Тогда морской министр спросил меня, кто я такой. Когда я объяснил ему, что стою в непосредственных отношениях к правительству, то он пожелал знать, в каких именно. Я скромно объяснил, что, оставляя в стороне странность такого вопроса, исходящего от члена того же самого правительства, считаю долгом напомнить ему, что состою секретарем сенатской комиссии по Конхологии. В ответ на это разразилась делая буря! Он закончил тем, что предложил мне убираться вон и впредь беспокоиться только о своих собственных служебных делах. Сначала я было имел намерение отколотить его, но, так как это могло бы повредить не только ему, но и другим лицам, а для меня лично не принесло бы никакой видимой пользы, то я и оставил его в покое.
Затем я отправился к военному министру, который сперва не желал вообще меня принять и пригласил к себе лишь после того, как ему доложили, что я стою в непосредственных отношениях к правительству. Приди я не по такому важному делу, мне, вероятно, и не удалось бы вовсе добраться до него. Так как он в то время как раз курил, то я попросил у него огня, а затем объяснил, что ничего не имею против утверждения с его стороны тех условий, которые поставлены генералом Леем для себя и для его товарищей, но; тем не менее, не могу одобрить той тактики, посредством которой он думает победить индейцев.
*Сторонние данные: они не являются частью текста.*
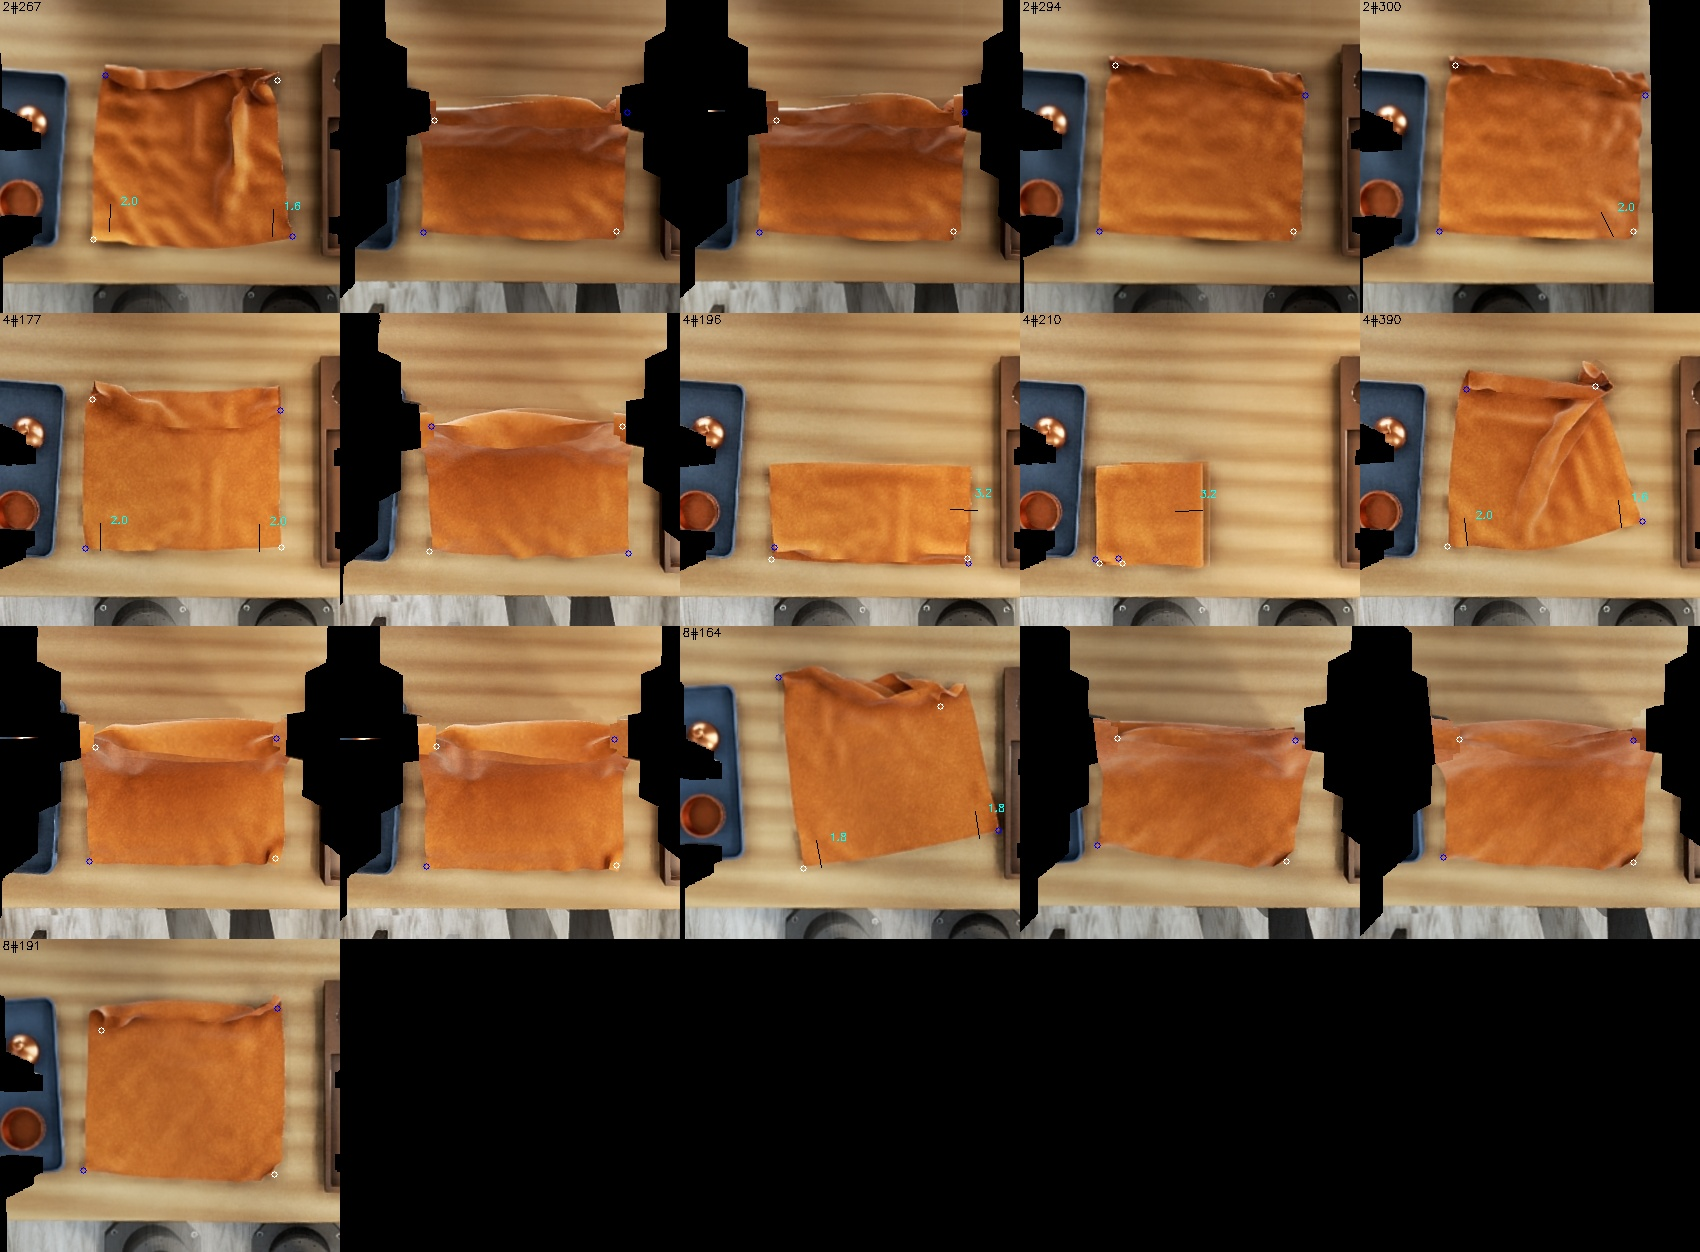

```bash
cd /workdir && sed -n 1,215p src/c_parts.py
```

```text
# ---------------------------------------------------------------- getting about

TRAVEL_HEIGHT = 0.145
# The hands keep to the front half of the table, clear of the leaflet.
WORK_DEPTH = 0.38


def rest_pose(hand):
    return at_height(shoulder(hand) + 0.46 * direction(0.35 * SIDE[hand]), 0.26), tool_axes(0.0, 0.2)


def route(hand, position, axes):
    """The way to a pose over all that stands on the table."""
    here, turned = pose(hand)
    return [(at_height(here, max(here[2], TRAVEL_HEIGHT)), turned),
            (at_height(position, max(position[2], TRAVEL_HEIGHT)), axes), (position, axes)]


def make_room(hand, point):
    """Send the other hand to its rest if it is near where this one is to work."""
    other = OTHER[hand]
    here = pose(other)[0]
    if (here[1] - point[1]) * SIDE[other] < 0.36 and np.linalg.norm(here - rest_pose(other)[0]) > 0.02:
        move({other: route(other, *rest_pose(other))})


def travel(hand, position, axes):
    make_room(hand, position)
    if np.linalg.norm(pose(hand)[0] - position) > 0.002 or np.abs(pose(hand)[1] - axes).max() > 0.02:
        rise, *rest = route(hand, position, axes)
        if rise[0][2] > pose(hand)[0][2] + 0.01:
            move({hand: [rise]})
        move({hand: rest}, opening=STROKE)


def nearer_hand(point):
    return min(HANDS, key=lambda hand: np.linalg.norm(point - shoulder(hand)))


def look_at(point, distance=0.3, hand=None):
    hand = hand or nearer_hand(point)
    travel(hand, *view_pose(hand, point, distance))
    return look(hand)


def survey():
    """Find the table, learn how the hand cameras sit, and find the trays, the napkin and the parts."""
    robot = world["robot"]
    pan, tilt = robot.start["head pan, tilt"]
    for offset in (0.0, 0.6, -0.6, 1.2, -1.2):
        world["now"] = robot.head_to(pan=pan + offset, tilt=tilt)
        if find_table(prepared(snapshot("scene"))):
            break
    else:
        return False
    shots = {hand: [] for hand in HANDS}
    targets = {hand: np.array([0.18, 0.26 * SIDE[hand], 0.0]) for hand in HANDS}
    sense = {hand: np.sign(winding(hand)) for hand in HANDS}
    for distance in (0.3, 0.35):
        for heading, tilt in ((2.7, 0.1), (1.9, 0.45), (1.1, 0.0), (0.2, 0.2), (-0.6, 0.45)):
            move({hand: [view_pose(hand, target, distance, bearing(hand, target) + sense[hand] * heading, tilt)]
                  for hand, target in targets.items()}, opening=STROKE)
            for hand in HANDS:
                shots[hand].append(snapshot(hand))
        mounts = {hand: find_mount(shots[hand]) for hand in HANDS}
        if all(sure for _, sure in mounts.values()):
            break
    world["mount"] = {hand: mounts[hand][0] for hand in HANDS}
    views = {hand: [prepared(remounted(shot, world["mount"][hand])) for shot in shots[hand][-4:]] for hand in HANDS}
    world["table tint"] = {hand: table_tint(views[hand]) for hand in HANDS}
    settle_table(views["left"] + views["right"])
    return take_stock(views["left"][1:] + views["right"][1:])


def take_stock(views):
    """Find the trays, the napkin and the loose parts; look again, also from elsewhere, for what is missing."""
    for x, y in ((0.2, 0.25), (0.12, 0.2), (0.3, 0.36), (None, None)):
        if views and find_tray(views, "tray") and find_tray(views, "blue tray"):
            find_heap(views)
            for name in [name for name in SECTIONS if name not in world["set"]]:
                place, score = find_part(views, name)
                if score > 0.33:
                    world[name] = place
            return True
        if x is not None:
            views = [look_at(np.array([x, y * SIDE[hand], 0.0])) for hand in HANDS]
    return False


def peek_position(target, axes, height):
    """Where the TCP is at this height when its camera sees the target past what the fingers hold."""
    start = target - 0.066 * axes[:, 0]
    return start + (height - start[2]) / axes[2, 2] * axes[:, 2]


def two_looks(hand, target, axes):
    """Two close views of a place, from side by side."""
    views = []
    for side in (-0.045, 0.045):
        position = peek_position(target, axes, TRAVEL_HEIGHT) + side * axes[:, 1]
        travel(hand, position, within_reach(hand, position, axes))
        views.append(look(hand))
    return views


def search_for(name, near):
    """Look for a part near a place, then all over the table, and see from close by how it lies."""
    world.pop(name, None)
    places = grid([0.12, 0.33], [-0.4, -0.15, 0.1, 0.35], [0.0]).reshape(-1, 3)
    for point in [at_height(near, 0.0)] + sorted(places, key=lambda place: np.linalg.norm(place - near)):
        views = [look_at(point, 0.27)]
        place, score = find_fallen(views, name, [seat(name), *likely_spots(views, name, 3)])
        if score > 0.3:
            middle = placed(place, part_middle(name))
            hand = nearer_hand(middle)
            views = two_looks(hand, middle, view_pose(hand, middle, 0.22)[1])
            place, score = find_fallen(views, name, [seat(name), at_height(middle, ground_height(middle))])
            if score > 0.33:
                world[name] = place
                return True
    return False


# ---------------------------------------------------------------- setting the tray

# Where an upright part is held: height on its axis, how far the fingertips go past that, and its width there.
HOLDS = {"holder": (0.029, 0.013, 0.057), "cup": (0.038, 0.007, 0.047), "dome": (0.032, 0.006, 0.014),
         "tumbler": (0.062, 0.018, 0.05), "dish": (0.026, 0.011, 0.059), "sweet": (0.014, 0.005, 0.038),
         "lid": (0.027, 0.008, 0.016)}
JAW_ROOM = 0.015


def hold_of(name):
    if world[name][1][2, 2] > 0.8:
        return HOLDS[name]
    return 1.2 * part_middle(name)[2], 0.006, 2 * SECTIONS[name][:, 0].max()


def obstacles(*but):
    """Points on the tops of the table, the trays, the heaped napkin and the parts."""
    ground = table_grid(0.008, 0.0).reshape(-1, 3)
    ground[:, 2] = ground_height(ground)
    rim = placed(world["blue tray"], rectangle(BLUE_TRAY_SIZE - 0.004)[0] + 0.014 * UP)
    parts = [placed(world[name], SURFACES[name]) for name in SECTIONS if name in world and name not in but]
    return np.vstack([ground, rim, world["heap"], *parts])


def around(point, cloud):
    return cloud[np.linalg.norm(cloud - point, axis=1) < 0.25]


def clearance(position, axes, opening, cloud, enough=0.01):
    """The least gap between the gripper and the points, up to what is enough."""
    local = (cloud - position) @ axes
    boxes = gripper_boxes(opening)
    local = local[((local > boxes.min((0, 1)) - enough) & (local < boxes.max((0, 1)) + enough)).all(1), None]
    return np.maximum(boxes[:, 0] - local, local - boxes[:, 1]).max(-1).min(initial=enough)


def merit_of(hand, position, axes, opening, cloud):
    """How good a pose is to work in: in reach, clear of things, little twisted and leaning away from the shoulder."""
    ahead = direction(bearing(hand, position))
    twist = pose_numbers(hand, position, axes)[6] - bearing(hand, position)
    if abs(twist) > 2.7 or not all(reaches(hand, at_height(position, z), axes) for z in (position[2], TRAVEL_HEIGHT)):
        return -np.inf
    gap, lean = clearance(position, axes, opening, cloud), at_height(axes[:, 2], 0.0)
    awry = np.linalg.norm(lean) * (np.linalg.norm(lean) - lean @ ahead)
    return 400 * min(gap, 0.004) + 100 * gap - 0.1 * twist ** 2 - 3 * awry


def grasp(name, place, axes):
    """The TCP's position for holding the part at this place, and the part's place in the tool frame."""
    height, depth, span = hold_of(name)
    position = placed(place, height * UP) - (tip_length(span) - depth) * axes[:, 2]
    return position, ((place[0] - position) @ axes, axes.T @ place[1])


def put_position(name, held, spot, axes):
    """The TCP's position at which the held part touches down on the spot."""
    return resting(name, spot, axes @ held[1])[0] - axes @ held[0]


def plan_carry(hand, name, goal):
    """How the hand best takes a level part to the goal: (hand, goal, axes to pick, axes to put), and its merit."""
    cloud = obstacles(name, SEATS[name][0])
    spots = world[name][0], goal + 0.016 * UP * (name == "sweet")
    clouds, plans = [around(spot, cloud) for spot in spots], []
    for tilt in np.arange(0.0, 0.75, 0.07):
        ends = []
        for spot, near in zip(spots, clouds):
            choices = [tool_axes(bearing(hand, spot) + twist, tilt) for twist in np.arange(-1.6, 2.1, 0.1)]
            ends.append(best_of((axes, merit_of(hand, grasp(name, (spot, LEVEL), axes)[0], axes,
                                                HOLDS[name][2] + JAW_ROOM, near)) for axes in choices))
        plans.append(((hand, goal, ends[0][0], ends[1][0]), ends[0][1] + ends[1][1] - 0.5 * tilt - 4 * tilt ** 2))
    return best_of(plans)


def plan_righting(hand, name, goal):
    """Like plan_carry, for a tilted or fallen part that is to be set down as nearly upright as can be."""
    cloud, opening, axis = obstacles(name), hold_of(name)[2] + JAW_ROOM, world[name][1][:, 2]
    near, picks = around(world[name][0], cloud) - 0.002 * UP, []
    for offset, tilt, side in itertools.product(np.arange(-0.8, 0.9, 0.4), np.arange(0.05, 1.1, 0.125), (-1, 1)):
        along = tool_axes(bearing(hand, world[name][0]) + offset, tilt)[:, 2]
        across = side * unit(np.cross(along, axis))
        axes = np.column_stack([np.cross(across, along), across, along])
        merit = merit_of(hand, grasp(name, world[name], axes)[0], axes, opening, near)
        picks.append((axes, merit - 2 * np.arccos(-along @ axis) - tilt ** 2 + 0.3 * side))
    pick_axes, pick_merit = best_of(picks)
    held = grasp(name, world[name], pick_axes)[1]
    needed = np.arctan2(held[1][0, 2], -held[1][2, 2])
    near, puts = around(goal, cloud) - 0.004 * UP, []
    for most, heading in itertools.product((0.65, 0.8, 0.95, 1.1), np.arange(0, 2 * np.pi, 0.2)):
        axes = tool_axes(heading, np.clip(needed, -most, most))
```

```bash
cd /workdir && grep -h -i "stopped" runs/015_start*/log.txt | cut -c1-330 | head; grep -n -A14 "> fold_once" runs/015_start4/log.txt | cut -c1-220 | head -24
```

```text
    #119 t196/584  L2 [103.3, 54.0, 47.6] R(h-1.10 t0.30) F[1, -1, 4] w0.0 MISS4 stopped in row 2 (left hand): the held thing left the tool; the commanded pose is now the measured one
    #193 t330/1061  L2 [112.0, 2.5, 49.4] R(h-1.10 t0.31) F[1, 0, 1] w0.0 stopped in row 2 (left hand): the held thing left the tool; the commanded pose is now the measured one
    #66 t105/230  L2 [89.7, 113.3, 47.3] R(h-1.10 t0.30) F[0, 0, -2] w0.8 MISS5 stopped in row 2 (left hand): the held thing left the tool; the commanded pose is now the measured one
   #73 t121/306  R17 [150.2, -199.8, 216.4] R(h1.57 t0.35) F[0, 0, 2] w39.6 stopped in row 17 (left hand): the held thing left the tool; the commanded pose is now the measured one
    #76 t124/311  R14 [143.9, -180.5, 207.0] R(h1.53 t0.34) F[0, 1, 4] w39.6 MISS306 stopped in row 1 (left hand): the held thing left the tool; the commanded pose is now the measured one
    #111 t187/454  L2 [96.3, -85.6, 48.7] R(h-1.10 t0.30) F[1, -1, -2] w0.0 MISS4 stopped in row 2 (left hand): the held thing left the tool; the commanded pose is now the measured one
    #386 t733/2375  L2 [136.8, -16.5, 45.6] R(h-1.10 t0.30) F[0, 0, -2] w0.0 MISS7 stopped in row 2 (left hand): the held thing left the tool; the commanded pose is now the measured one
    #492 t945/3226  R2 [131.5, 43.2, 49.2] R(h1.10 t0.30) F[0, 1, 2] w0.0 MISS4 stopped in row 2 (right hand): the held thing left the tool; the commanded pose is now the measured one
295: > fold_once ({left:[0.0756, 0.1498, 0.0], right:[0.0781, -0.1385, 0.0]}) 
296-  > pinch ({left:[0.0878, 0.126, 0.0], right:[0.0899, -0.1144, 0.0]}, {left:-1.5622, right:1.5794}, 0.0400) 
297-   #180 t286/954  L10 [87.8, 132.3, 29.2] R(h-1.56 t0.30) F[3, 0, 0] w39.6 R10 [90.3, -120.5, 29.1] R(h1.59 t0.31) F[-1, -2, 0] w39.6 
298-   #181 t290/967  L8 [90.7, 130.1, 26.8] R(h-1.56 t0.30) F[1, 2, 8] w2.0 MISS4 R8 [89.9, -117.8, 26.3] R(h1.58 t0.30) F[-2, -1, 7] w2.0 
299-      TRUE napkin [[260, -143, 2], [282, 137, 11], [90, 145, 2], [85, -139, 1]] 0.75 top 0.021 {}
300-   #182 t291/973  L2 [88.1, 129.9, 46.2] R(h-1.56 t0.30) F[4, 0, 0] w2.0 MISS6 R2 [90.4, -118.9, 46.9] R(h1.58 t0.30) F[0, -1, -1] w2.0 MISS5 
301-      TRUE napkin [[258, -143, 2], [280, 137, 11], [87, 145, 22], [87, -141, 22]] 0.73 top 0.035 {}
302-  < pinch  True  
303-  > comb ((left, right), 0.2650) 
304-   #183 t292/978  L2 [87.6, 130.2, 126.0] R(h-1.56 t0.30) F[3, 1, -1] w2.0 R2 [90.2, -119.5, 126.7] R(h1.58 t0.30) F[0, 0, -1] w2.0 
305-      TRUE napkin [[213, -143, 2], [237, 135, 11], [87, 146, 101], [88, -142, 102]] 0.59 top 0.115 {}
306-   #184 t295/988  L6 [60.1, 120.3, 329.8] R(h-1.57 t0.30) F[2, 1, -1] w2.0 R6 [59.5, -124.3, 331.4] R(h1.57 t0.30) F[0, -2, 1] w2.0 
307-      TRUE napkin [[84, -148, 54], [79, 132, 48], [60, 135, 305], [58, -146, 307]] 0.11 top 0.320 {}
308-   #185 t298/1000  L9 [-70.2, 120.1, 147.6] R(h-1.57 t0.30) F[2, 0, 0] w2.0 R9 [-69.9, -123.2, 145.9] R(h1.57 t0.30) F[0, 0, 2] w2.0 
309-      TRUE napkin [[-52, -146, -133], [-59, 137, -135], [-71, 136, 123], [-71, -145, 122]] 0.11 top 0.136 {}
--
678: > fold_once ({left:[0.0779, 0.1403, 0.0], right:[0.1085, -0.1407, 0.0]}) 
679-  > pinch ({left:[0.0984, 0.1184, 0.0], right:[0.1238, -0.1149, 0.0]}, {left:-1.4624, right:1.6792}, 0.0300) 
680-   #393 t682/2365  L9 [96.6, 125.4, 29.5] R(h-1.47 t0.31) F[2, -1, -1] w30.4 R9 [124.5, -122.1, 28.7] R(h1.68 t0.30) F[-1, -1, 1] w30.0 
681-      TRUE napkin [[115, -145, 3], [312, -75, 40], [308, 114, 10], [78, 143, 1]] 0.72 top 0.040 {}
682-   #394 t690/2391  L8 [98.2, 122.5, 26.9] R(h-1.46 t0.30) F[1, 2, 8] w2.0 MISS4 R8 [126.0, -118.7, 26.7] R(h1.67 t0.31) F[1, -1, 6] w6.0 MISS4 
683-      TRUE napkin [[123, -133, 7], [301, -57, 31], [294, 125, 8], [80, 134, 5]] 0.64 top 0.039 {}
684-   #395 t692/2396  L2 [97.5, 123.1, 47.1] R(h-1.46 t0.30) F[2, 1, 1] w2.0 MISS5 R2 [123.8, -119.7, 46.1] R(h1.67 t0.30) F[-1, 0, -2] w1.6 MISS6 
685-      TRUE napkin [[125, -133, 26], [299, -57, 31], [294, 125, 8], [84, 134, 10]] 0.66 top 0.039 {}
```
По моему, он слишком разбросался в своих военных действиях. Было бы несравненно практичнее согнать, как можно большее число индейцев в такое подходящее местечко, где хватило бы провианта для обеих воюющих сторон, и за сим устроить им тут поголовную резню. Я объяснил ему, что для индейцев не существует ничего более доказательного, как именно поголовная резня. Но если он не может почему-либо согласиться на резню, то ближайшими за ней средствами против индейца могли бы служить: мыло и просвещение. Мыло и просвещение не действуют, конечно, так внезапно, как резня, но, по истечении достаточного периода времени, они оказываются еще более губительными, — ибо полузарезанный индеец может еще кое-как оправиться, если же индейца вымыть и просветить, то, рано или поздно, он погибнет наверняка. Эти два предмета расшатывают в корне его здоровье и подрывают основы самого его существования.
— М. г. — закончил я, — мы переживаем минуту когда жестокость пролития крови стала необходимостью. Пошлите же каждому индейцу, опустошающему наши равнины, кусок мыла и азбуку, и пусть он умрет!
Военный министр спросил меня, состою-ли я членом кабинета? Я ответил: да, конечно, и к тому же не от людей служащих ad interim; тогда он спросил, какую же должность я занимаю, и я объяснил, что состою секретарем сенатской комиссий по Конхологии… Засим, по его приказанию, я был арестован за оскорбление должностного лица и лишен свободы в течение лучшей части этого дня.